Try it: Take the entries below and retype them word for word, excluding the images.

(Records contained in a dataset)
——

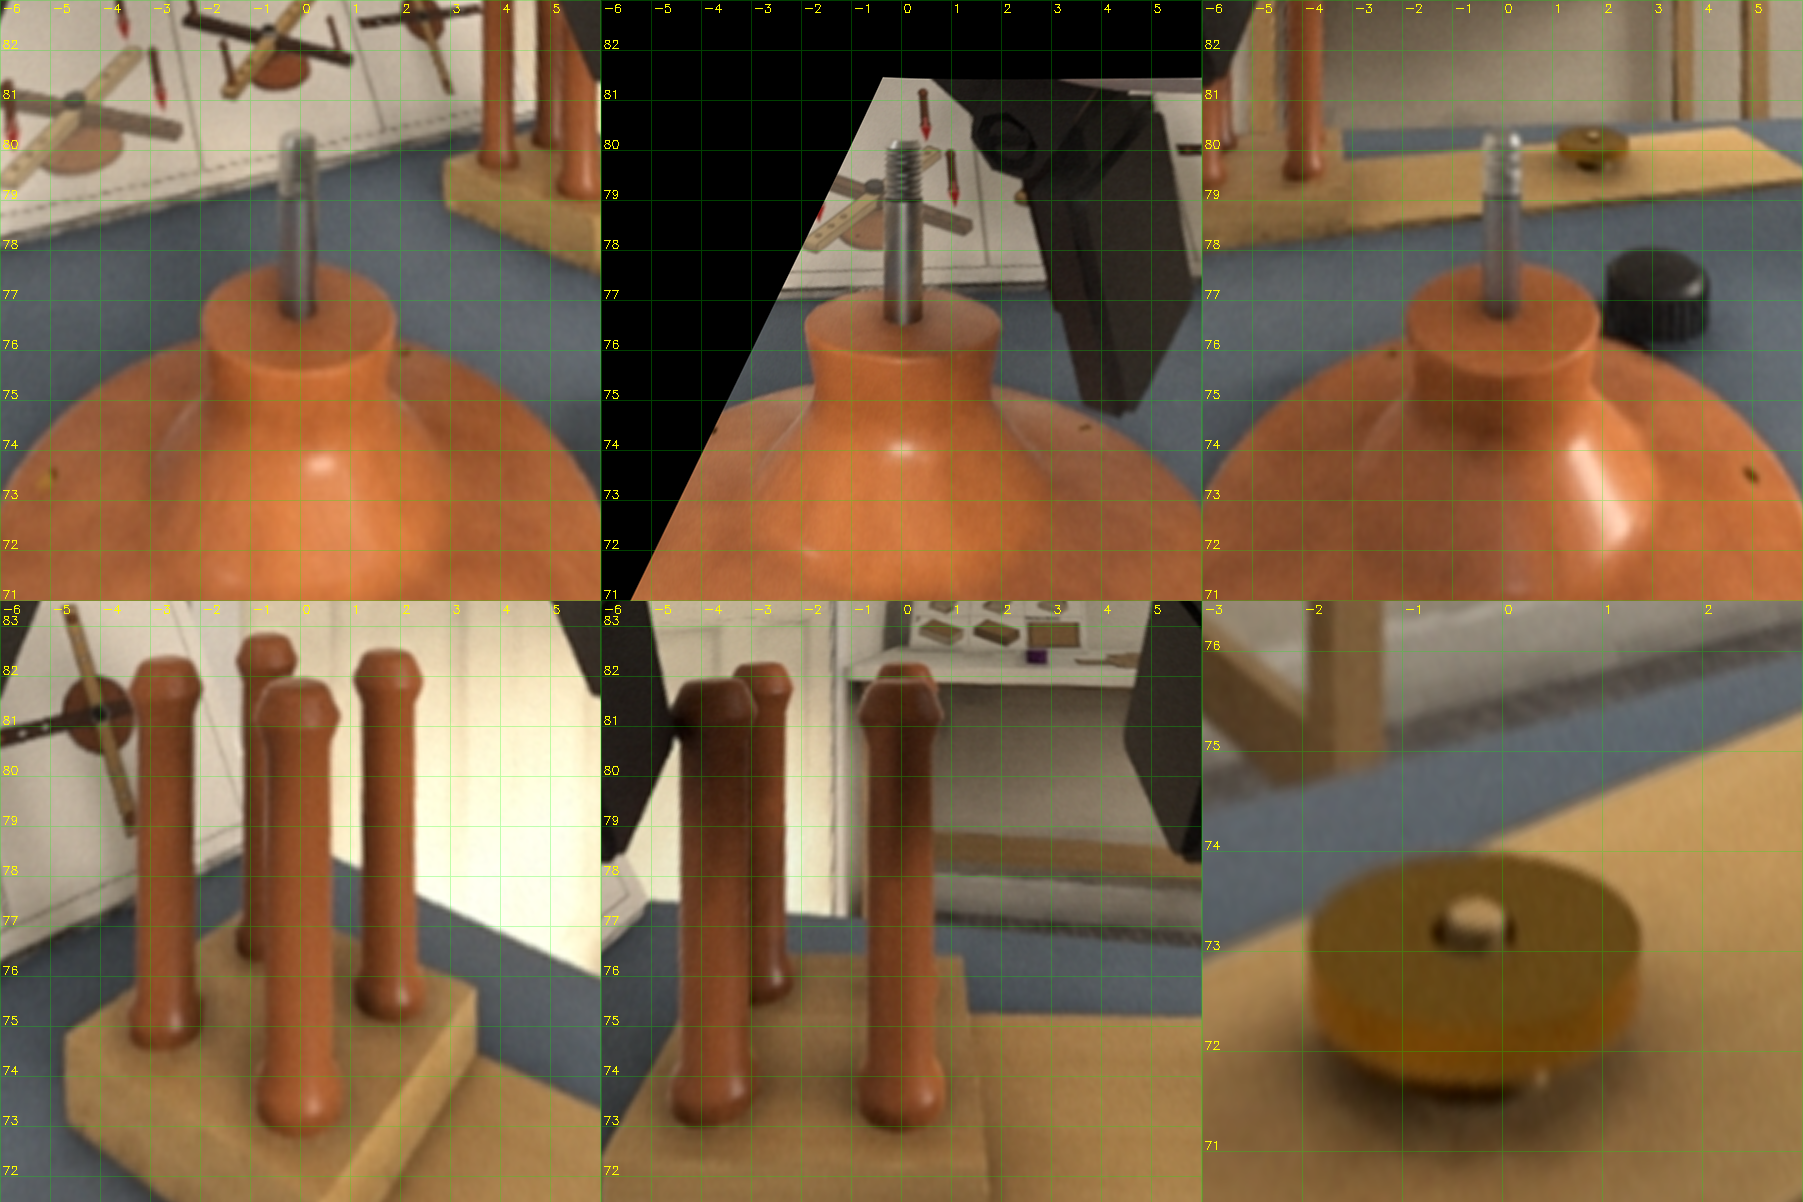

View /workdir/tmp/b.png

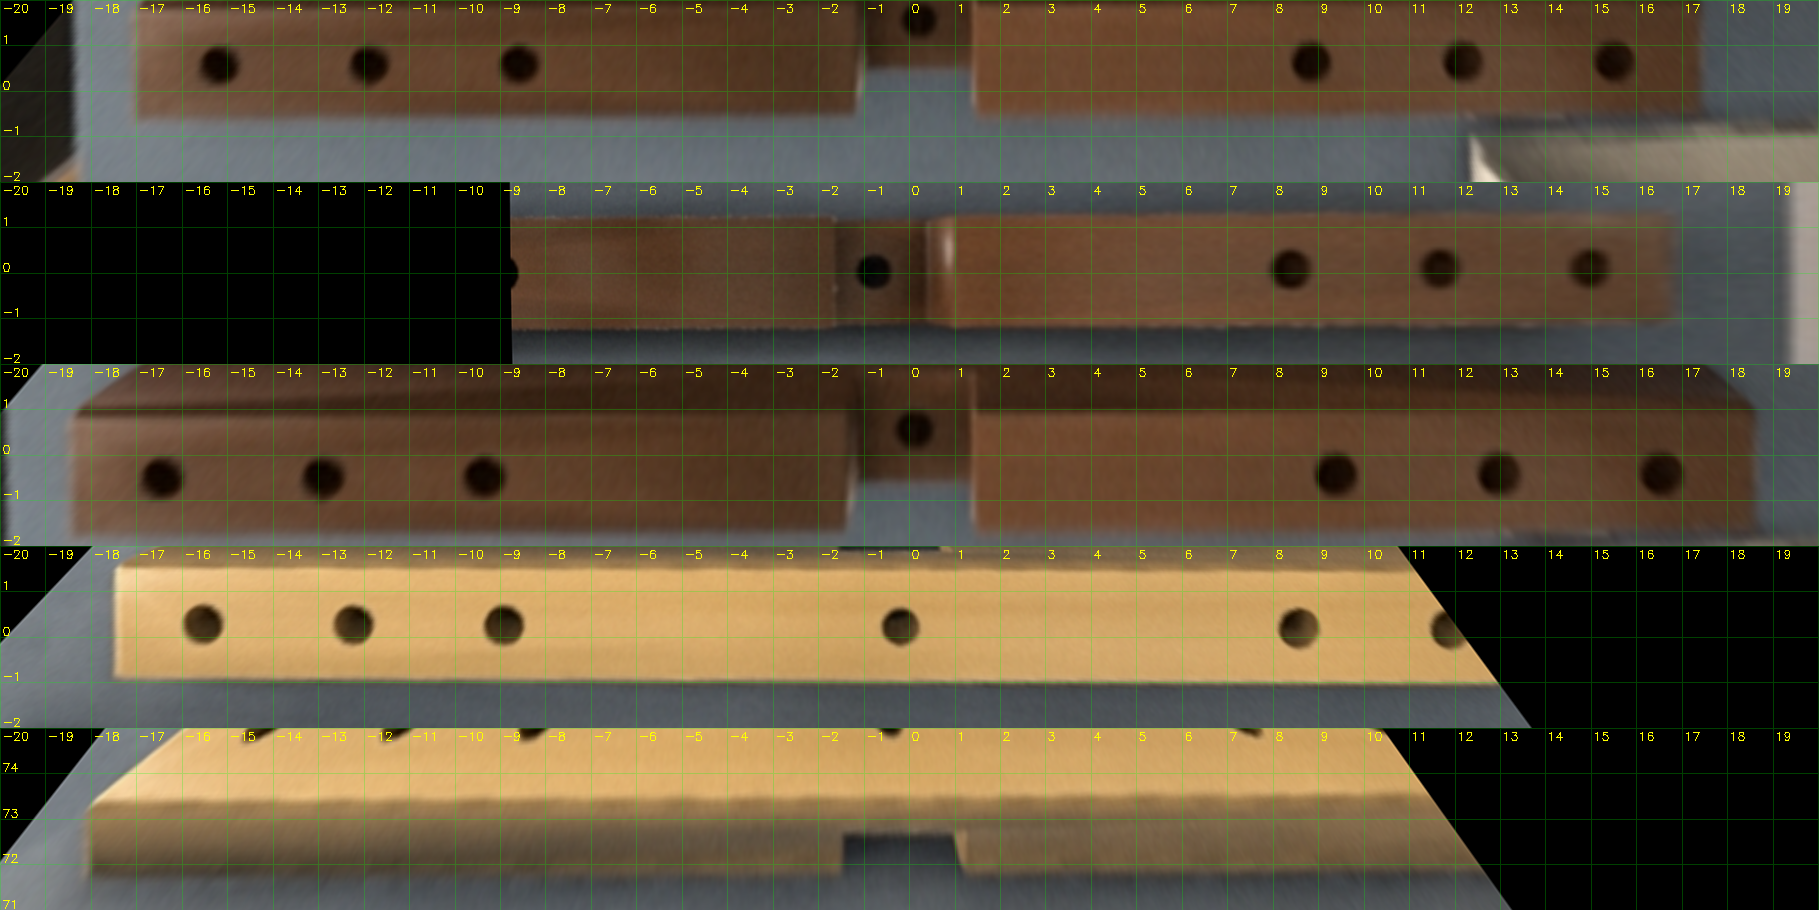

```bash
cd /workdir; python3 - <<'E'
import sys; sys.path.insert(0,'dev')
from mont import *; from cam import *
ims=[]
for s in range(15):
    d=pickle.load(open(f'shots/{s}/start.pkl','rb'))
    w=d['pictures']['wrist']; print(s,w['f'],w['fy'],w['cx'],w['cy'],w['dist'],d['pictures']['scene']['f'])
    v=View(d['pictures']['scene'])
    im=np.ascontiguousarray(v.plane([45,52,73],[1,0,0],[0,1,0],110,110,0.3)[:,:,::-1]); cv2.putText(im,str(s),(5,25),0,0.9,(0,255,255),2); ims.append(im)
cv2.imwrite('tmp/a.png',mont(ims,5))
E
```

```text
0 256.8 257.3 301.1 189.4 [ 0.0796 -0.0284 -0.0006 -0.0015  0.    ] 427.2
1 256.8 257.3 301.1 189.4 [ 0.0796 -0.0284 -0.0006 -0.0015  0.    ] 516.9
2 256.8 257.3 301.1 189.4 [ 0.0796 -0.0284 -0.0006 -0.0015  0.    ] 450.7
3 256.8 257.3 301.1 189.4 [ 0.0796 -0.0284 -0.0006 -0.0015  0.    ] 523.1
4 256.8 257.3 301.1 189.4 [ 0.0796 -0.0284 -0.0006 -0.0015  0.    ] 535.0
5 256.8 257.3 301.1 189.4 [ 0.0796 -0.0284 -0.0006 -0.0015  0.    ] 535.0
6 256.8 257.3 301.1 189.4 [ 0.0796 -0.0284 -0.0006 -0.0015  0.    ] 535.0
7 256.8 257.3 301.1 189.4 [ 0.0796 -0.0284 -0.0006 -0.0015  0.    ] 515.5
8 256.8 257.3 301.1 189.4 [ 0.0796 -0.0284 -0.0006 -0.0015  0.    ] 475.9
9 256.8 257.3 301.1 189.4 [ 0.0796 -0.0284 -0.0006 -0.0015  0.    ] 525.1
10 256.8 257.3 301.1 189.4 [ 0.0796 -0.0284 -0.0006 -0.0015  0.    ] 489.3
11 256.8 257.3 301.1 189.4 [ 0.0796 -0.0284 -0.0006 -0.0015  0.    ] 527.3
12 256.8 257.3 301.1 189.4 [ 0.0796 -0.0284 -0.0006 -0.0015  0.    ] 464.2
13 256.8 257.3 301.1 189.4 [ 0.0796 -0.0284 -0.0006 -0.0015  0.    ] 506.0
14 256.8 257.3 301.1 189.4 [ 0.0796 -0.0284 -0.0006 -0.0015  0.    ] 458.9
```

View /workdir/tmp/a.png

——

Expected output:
View /workdir/tmp/b.png


```bash
cd /workdir; python3 - <<'E'
import sys; sys.path.insert(0,'dev')
from mont import *; from cam import *
ims=[]
for s in range(15):
    d=pickle.load(open(f'shots/{s}/start.pkl','rb'))
    w=d['pictures']['wrist']; print(s,w['f'],w['fy'],w['cx'],w['cy'],w['dist'],d['pictures']['scene']['f'])
    v=View(d['pictures']['scene'])
    im=np.ascontiguousarray(v.plane([45,52,73],[1,0,0],[0,1,0],110,110,0.3)[:,:,::-1]); cv2.putText(im,str(s),(5,25),0,0.9,(0,255,255),2); ims.append(im)
cv2.imwrite('tmp/a.png',mont(ims,5))
E
```

```text
0 256.8 257.3 301.1 189.4 [ 0.0796 -0.0284 -0.0006 -0.0015  0.    ] 427.2
1 256.8 257.3 301.1 189.4 [ 0.0796 -0.0284 -0.0006 -0.0015  0.    ] 516.9
2 256.8 257.3 301.1 189.4 [ 0.0796 -0.0284 -0.0006 -0.0015  0.    ] 450.7
3 256.8 257.3 301.1 189.4 [ 0.0796 -0.0284 -0.0006 -0.0015  0.    ] 523.1
4 256.8 257.3 301.1 189.4 [ 0.0796 -0.0284 -0.0006 -0.0015  0.    ] 535.0
5 256.8 257.3 301.1 189.4 [ 0.0796 -0.0284 -0.0006 -0.0015  0.    ] 535.0
6 256.8 257.3 301.1 189.4 [ 0.0796 -0.0284 -0.0006 -0.0015  0.    ] 535.0
7 256.8 257.3 301.1 189.4 [ 0.0796 -0.0284 -0.0006 -0.0015  0.    ] 515.5
8 256.8 257.3 301.1 189.4 [ 0.0796 -0.0284 -0.0006 -0.0015  0.    ] 475.9
9 256.8 257.3 301.1 189.4 [ 0.0796 -0.0284 -0.0006 -0.0015  0.    ] 525.1
10 256.8 257.3 301.1 189.4 [ 0.0796 -0.0284 -0.0006 -0.0015  0.    ] 489.3
11 256.8 257.3 301.1 189.4 [ 0.0796 -0.0284 -0.0006 -0.0015  0.    ] 527.3
12 256.8 257.3 301.1 189.4 [ 0.0796 -0.0284 -0.0006 -0.0015  0.    ] 464.2
13 256.8 257.3 301.1 189.4 [ 0.0796 -0.0284 -0.0006 -0.0015  0.    ] 506.0
14 256.8 257.3 301.1 189.4 [ 0.0796 -0.0284 -0.0006 -0.0015  0.    ] 458.9
```

View /workdir/tmp/a.png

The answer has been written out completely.